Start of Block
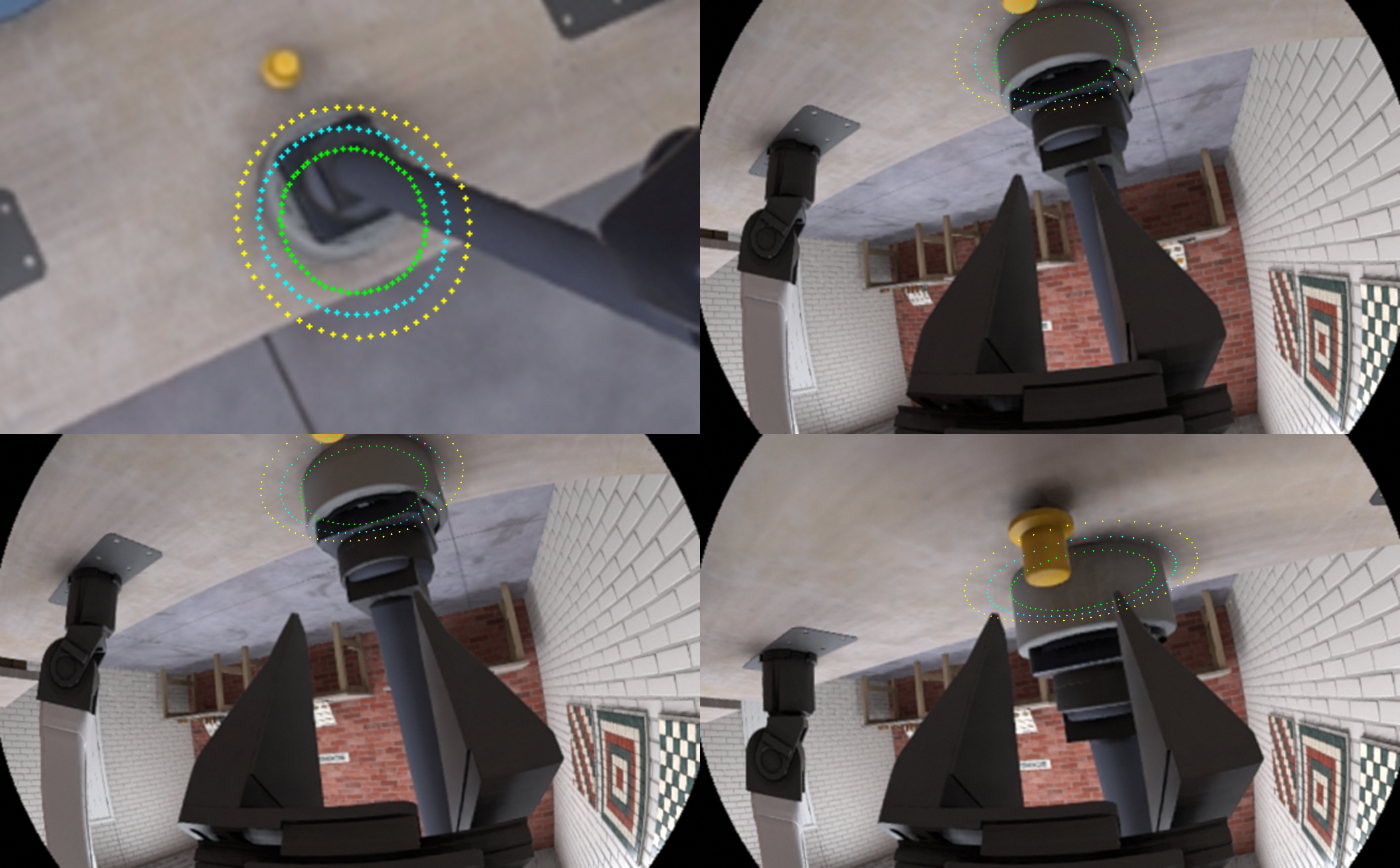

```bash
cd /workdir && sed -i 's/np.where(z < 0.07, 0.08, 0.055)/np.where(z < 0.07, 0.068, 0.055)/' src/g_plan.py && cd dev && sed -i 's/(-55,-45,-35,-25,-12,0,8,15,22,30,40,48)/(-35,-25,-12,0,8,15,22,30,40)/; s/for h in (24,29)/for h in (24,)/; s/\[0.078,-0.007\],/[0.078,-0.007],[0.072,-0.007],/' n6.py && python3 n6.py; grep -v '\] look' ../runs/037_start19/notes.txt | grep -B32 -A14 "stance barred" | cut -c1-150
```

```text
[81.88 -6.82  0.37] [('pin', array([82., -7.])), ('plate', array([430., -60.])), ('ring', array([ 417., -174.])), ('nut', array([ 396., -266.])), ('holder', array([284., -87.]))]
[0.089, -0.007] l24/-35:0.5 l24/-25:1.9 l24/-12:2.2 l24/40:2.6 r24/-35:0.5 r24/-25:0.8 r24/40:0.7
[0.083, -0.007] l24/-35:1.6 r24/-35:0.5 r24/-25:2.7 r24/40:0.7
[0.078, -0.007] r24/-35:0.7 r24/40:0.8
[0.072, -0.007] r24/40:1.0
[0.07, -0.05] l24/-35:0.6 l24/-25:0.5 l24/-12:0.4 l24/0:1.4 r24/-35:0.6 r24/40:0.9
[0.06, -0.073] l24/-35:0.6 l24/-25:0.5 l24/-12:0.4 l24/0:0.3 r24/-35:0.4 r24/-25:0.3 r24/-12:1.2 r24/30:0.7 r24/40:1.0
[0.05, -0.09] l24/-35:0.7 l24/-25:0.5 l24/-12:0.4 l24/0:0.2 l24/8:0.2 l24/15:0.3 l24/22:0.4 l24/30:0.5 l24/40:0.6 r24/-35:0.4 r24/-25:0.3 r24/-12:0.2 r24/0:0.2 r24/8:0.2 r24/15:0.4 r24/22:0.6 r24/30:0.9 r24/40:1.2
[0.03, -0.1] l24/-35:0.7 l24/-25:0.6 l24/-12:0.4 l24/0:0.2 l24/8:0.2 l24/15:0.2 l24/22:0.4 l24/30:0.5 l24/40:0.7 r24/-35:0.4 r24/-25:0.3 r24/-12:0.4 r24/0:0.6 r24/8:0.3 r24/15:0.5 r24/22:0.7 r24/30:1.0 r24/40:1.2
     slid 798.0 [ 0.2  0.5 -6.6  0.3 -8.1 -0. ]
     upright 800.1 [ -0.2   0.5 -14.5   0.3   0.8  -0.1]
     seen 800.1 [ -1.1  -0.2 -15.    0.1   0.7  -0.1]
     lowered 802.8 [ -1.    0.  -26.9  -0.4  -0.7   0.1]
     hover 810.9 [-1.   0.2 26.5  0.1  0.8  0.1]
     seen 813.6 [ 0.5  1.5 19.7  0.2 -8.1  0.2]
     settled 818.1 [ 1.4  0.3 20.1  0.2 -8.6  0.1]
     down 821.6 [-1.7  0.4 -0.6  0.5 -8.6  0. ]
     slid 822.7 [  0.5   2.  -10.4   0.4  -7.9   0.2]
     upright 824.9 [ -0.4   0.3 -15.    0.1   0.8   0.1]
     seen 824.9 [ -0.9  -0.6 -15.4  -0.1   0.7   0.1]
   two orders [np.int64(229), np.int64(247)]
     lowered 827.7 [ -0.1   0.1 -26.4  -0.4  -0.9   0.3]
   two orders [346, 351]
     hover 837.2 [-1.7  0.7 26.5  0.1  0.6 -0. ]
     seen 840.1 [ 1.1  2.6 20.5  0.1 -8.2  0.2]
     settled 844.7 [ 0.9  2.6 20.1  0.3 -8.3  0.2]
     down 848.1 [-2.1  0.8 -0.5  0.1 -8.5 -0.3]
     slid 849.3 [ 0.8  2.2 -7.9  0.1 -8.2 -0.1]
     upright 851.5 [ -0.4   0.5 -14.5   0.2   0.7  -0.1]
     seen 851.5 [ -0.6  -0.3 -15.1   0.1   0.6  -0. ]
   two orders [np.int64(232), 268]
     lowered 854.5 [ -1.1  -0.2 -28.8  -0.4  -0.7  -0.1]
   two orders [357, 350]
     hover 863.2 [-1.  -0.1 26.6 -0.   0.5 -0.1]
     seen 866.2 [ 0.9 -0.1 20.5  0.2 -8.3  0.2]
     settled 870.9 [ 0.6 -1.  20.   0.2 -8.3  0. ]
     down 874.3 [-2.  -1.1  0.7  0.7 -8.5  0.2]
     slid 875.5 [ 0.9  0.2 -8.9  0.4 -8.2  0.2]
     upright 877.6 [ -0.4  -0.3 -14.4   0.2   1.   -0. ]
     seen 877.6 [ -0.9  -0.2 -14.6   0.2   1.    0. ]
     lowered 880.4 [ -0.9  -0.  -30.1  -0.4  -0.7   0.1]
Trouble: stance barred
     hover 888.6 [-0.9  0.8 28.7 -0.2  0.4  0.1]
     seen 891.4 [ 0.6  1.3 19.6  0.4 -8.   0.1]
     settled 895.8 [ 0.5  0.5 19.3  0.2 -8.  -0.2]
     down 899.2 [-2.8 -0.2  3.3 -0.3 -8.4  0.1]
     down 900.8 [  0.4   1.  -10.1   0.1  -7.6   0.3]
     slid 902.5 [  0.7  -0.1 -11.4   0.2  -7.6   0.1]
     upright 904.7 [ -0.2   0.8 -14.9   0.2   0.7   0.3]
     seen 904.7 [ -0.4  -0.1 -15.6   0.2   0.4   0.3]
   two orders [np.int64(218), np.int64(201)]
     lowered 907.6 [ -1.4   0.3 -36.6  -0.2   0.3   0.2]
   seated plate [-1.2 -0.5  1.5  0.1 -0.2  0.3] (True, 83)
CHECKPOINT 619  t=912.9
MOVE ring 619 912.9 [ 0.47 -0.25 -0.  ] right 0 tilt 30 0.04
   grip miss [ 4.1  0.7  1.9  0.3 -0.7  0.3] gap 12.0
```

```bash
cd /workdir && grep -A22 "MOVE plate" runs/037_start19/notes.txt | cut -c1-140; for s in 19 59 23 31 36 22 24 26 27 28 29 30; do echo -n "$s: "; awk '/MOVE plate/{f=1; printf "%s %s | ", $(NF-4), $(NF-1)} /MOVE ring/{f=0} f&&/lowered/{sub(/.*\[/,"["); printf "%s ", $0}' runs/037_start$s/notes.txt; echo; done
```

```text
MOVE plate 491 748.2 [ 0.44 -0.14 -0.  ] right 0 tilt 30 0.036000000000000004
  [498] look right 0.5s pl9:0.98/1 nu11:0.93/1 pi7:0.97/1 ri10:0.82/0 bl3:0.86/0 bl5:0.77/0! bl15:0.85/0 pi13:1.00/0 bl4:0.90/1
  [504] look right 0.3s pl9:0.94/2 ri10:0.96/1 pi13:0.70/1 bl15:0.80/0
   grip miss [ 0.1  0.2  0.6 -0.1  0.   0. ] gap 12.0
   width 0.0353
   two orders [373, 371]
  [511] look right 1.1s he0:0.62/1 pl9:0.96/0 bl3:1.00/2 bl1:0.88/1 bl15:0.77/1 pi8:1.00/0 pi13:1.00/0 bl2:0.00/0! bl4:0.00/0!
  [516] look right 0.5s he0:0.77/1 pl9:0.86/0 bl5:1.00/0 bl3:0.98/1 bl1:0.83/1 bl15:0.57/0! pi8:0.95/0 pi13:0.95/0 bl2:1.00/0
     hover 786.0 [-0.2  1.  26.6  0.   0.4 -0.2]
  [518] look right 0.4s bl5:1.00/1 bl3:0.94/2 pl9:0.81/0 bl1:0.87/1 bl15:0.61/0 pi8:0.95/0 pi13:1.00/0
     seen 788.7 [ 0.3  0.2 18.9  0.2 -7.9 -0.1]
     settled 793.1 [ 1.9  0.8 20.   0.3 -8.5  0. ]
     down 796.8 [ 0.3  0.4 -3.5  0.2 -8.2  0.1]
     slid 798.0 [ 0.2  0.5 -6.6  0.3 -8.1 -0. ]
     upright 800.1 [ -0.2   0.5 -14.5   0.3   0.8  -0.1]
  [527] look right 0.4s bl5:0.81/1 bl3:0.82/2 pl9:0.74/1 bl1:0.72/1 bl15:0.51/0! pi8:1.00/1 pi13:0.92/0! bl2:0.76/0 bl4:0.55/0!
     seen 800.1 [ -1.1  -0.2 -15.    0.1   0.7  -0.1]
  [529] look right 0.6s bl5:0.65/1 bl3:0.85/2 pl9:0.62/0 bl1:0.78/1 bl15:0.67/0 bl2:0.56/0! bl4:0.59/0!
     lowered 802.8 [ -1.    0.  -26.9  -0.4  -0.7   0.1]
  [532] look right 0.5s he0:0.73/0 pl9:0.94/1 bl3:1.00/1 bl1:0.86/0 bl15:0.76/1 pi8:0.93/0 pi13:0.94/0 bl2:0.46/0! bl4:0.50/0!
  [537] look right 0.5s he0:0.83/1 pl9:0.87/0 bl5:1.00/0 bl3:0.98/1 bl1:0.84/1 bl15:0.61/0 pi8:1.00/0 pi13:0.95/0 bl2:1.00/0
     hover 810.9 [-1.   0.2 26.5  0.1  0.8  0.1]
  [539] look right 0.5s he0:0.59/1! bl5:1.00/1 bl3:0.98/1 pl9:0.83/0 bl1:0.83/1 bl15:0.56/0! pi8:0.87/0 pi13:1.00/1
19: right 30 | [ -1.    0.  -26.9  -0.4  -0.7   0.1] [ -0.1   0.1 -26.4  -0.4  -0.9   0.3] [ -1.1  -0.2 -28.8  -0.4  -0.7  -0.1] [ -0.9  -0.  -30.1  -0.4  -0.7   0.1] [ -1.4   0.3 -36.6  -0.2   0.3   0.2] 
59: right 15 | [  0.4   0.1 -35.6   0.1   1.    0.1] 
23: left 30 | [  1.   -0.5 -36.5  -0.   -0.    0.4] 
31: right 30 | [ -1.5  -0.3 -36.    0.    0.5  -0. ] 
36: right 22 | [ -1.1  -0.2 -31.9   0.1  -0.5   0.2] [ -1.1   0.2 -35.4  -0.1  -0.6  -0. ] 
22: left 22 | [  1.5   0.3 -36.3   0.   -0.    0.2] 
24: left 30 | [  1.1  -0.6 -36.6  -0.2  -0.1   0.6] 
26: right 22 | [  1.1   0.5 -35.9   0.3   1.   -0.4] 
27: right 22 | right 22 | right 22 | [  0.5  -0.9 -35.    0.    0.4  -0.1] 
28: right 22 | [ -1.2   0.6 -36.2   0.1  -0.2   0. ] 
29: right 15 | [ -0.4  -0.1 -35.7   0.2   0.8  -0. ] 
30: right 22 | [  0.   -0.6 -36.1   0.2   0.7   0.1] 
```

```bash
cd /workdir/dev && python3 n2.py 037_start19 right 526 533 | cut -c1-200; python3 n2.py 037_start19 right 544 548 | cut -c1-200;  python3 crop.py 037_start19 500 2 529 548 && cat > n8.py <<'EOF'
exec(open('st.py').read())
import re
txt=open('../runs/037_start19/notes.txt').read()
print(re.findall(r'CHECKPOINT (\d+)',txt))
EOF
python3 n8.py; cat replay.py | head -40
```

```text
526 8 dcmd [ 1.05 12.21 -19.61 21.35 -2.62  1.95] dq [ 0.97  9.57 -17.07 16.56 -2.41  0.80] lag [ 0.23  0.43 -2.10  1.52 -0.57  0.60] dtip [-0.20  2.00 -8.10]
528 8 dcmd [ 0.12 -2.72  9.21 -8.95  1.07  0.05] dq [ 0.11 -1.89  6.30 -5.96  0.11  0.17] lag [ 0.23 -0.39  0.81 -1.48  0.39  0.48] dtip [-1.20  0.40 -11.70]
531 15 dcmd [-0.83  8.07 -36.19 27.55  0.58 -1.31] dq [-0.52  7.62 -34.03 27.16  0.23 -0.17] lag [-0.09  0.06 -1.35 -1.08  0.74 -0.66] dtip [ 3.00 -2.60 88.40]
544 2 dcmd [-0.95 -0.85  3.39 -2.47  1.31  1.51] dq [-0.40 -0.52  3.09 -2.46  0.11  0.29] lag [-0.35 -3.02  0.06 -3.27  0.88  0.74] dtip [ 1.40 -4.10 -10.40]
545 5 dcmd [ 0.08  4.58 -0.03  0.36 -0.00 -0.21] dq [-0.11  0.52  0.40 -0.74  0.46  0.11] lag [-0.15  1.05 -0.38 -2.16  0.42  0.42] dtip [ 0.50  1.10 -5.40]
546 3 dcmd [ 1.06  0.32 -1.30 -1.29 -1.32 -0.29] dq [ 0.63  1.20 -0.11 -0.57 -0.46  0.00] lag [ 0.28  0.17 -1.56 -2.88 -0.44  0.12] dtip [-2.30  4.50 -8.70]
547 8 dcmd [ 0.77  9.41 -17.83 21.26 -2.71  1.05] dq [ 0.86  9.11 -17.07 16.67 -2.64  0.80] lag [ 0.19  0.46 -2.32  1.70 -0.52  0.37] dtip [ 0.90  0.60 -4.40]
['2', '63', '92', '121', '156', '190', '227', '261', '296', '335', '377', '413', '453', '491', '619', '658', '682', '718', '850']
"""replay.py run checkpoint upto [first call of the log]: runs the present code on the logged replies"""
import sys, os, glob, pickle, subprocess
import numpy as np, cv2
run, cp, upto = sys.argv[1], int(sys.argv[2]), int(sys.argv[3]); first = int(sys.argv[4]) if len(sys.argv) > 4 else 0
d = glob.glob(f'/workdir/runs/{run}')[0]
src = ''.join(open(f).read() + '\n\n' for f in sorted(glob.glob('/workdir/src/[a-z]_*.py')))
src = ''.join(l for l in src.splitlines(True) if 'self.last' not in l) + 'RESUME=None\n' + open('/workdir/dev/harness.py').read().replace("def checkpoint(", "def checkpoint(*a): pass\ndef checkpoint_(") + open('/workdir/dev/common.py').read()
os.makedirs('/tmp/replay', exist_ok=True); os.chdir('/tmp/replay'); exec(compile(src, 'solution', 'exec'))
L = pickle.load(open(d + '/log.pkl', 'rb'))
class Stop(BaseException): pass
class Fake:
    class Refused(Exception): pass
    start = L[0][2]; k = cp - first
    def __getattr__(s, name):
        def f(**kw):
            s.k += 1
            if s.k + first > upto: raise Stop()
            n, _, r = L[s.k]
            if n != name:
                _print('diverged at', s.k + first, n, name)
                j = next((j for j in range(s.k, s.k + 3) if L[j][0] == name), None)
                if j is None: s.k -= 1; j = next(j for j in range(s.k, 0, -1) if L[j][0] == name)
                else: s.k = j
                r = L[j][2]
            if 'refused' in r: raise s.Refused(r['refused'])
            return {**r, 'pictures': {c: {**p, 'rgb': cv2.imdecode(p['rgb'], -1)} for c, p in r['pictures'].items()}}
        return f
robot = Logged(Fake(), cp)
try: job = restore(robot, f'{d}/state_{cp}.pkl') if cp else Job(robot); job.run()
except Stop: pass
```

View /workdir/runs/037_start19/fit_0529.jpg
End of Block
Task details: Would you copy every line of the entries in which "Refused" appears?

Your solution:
    class Refused(Exception): pass
            if 'refused' in r: raise s.Refused(r['refused'])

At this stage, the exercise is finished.